Собственно, не такой уж и молодой, и не такая уж и темница, однако без документов попусту носа лучше не высовывать. М-да, дела… Ладно, хрен с ним, прорвемся. Как там у Гайдара-то? Нам бы день простоять да ночь продержаться. И вспомнился тут Бурову Мальчиш-Кибальчиш таким, как рисовали его в пионерских бестселлерах: при классовом враге и в буденовке на вырост, затем настала очередь поганца Плохиша - при бочке с вареньем и при корзине с печеньем, затем воображение намалевало Буржуина, ну а затем… В общем, делать было решительно нечего, разве что загибаться от скуки. Так что подумал Буров, подумал и погибать от скуки не стал - глянув на часы, пошел искать девятую дверь от сортира. Нашел без труда - та то и дело хлопала, пропуская зрителей; желающих полюбоваться на видео хватало в избытке.

- А, это ты, сосед, - ухмыльнулся Бурову бойкий абориген, принял четвертак, кивнул и указал на место рядом с телевизором. - Седай, гостем будешь. - Посмотрел оценивающе на почтеннейшую публику, с деловитостью вздохнул и, достав кассету из картонного футляра, сунул ее в недра видеомагнитофона. - Первый фильм про смертельное боевое кунг-фу с Брюсом Ли. "Войти в дракона" называется!

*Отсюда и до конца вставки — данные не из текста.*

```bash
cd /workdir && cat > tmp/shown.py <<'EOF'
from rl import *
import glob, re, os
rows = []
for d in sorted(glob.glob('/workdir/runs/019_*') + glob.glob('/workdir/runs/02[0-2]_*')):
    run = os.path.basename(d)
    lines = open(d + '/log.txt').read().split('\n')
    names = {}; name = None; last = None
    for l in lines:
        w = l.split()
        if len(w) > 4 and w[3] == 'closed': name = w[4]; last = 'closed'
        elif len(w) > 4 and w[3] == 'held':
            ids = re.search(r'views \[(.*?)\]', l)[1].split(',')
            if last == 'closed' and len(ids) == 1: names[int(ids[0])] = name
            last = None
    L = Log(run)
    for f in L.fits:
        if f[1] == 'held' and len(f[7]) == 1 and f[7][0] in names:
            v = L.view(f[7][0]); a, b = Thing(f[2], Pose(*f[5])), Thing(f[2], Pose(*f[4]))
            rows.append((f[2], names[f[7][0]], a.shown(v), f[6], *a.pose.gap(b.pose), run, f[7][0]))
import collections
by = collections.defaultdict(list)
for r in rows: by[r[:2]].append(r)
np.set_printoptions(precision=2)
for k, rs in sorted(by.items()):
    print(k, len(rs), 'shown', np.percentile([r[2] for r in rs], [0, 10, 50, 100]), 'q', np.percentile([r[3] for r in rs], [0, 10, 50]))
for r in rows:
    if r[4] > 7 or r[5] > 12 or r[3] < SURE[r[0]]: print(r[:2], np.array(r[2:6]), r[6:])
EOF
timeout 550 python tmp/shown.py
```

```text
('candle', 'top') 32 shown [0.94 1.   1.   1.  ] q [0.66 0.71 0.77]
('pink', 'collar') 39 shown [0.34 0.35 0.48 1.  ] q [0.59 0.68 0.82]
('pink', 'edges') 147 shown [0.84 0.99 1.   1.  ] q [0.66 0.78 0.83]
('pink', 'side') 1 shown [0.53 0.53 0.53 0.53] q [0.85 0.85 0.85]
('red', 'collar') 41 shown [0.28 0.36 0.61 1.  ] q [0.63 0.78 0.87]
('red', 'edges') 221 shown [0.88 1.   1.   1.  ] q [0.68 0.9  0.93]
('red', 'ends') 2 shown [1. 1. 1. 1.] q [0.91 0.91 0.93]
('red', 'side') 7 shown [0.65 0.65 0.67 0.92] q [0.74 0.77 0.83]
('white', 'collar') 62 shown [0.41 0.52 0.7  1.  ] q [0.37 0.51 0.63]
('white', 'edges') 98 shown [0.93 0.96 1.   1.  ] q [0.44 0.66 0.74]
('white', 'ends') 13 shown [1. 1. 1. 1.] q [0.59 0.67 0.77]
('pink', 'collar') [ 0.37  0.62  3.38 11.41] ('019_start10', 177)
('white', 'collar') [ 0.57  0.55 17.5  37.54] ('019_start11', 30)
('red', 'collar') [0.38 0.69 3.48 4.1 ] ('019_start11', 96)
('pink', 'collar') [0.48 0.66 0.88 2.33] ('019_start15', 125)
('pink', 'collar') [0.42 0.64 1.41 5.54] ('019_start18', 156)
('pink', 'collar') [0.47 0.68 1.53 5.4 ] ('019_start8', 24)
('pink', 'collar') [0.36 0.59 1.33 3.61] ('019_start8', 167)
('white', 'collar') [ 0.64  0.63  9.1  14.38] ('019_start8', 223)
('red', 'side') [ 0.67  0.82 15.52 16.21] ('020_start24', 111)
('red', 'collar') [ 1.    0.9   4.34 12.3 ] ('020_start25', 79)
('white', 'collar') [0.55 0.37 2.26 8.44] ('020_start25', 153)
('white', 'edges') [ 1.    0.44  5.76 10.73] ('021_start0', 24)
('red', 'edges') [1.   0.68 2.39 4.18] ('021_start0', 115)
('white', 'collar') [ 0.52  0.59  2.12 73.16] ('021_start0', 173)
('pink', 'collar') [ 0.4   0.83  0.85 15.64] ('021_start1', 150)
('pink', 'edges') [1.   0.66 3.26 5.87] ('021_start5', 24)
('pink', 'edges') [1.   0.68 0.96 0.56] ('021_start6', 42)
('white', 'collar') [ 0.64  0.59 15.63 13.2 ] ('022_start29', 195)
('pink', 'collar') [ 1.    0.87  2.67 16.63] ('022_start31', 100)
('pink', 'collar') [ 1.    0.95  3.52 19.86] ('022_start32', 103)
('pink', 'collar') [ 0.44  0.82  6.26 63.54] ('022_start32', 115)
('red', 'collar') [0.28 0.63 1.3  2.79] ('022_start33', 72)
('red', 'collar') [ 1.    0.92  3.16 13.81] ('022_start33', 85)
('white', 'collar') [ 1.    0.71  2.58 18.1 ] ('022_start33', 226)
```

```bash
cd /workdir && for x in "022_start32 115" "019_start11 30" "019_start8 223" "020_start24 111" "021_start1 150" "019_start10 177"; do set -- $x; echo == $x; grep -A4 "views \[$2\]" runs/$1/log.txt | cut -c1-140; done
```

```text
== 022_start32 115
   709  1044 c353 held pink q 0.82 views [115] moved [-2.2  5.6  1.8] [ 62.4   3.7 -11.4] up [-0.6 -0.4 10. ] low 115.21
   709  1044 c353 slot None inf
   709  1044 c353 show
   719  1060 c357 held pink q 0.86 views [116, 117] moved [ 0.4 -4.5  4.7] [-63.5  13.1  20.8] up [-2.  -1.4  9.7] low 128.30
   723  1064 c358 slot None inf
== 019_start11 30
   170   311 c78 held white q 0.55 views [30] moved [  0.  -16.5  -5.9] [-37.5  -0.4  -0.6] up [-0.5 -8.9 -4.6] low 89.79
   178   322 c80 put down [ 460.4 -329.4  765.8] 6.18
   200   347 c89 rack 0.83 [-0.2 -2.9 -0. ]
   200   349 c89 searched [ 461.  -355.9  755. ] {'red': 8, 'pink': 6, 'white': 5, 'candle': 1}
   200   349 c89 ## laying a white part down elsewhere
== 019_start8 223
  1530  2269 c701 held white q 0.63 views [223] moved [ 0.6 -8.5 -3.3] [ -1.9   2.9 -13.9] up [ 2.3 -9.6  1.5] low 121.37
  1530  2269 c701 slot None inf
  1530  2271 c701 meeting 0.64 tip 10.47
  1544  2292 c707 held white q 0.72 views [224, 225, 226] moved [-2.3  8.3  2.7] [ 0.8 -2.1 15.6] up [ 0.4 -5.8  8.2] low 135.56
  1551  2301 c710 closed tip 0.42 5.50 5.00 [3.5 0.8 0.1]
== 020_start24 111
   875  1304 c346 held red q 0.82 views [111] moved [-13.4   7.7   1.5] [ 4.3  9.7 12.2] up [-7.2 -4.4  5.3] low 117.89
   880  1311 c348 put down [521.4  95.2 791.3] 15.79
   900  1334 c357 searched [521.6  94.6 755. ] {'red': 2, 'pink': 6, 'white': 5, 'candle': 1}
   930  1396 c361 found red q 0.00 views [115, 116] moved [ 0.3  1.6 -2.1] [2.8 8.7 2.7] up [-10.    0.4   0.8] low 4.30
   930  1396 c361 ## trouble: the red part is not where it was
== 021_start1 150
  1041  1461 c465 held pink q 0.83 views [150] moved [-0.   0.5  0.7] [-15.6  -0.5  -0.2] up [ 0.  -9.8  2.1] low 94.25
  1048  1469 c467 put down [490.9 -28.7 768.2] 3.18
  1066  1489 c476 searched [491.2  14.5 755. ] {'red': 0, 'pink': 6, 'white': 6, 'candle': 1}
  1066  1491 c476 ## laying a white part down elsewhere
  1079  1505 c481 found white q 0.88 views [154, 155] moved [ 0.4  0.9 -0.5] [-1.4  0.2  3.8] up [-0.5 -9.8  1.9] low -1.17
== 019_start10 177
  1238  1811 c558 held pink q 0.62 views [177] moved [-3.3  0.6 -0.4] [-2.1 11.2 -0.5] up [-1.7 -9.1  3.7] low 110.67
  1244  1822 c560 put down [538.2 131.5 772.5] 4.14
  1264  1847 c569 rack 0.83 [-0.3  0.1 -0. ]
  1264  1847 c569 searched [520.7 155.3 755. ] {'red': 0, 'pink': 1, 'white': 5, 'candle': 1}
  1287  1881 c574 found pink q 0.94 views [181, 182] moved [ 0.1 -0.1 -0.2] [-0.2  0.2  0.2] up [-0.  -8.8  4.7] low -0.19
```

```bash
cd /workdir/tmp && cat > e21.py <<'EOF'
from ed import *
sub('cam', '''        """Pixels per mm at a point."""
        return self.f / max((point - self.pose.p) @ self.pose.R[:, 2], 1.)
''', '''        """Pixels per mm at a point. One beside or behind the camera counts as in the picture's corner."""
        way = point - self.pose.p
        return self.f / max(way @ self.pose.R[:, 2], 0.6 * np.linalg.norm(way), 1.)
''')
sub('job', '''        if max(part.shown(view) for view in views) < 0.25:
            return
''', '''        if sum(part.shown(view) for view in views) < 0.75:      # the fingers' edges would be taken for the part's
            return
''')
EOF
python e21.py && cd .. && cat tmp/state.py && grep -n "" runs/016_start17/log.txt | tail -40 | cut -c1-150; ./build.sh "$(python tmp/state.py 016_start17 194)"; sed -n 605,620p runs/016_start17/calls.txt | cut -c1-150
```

"Панасоник" заурчал, по экрану пошли титры, публика заволновалась, заерзала - ну когда же, когда. И вот началось - жуткая интрига, несусветный злодей, безупречный герой, раздающий негодяям сокрушительные оплеухи. Руками, ногами, плечами, головой, на земле, под землей, ясным днем и темной ночью. Американо-китайское кинематографическое чудо, маленький, но грозный дракончик Брюс Ли. Глядя на него, Буров вспомнил сказку про шустрого блудливого кота, выбившегося волей случая в лесные воеводы. Кот тот требовал в кормление быка, тигром кидался на него, рвал когтями, а звери, стоя в отдалении, умилялись, дико радовались и преданно шептали: "Воевода-то у нас хоть и мал, зато прожорлив. Ох и грозен же у нас воевода, просто зверь…"

Наконец добро восторжествовало, злодеи угомонились навсегда, а положительный герой пошел себе дальше, по пути добродетели, альтруизма и духовного совершенства. Фильм закончился.

- Следующая лента про любовь. "Мокрые щелки" называется, - громко объявил бойкий абориген, а на экране уже пошло-поехало, покатилось-понеслось без всяких там титров - и так, и этак, и вот так, и стоя, и лежа, и в упор-приседе. Публика задышала, истомно напряглась, почувствовала волнение в крови. Вот это да, вот это кино, под такое не надо и водки. Как пробирает-то, до глубины души, действительно, наиглавнейшее из всех искусств…

В самый разгар действа, происходившего на кухне, один из зрителей встал, схватился за штаны и придвинулся к бойкому аборигену:

- Где здесь у вас сортир? А, в конце коридора? Спасибо.

Публика посмотрела ему в спину с презрением - что, сломался мальчонка, онанировать побежал? Не совладал с кипением гормонов?

Нет, это был совсем не онанист. И минуты не прошло после его ухода, как накрылось электричество - телевизор померк, "панасоник" вырубился, блуд на три персоны на кухонном столе внезапно оборвался на самом интересном.

- У, трагедия, облом… - Народ заволновался, подавленно вздохнул и с надеждой посмотрел на бойкого аборигена: - Кино давай, кино!

А в коридоре уже слышались шаги, негромкие, уверенные, зловеще-неотвратимые, даже и наиполнейшему кретину было ясно, что это приближается беда. Вспыхнули лампы, открылась дверь, и в комнату пожаловала добрая дюжина молодцов, рослых, плечистых и в общем-то совсем не добрых.

- Всем встать! Руки за голову и лицом к стене! Живо! Живо! Товарищи понятые, пожалуйста сюда!